- J. A. D. Jensen Nunataks Location within Greenland

Highest point
- Elevation: 1,667 m (5,469 ft)
- Coordinates: 62°49′N 48°55′W﻿ / ﻿62.817°N 48.917°W^{[failed verification]}

Geography
- Location: Sermersooq, Greenland

Climbing
- First ascent: J.A.D. Jensen, 1878

= J. A. D. Jensen Nunataks =

J. A. D. Jensen Nunataks (J. A. D. Jensen Nunatakker) are a nunatak group in Greenland. Administratively it falls under the Sermersooq Municipality.

This geographic feature was named after Danish naval officer and Arctic explorer Jens Arnold Diderich Jensen.

==Geography==
The J. A. D. Jensen Nunataks are located in Southwest Greenland to the northeast of the Dalager Nunataks, near the western limit of the Greenland Ice Sheet and about 60 km from the coast.

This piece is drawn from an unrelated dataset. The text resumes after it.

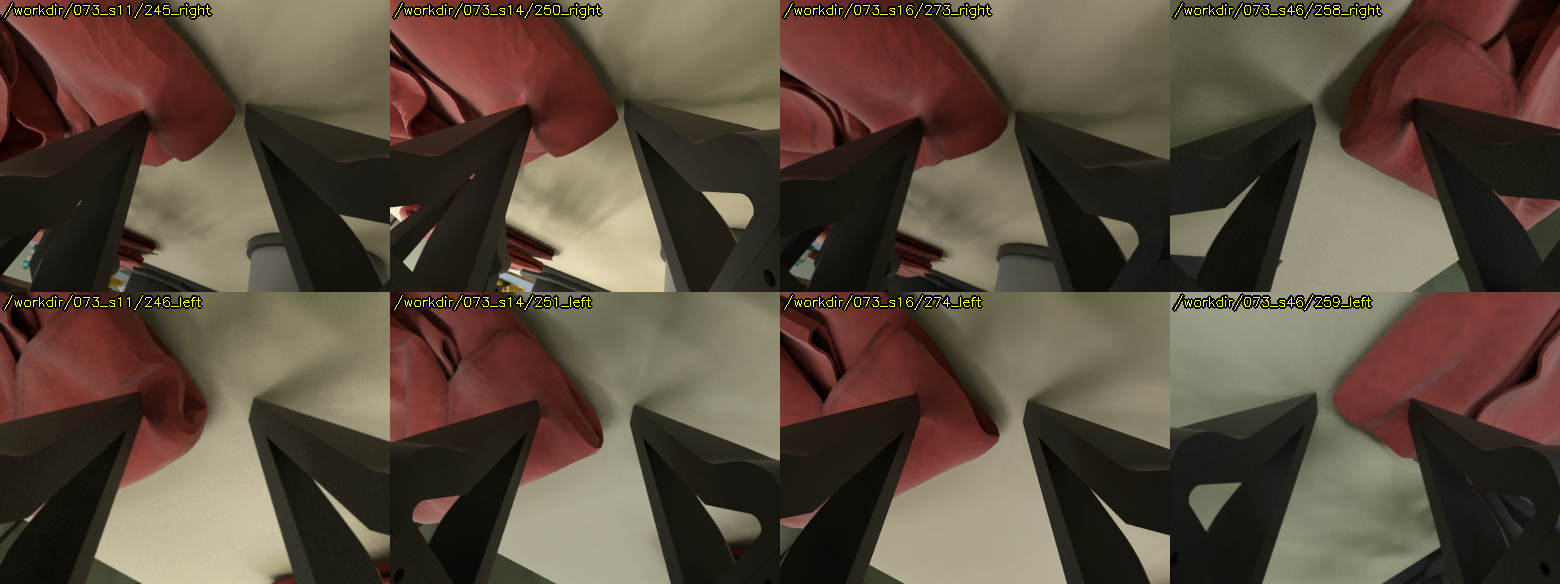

The nunatak area is 13 km in length and its maximum width is 8 km; the highest elevation is located at the southeastern end and is 1667.8 m high.
==Climate==
Polar climate prevails in the region. The average annual temperature in the area of the J. A. D. Jensen Nunataks is -14 °C. The warmest month is July when the average temperature reaches -4 °C and the coldest is February when the temperature sinks to -20 °C.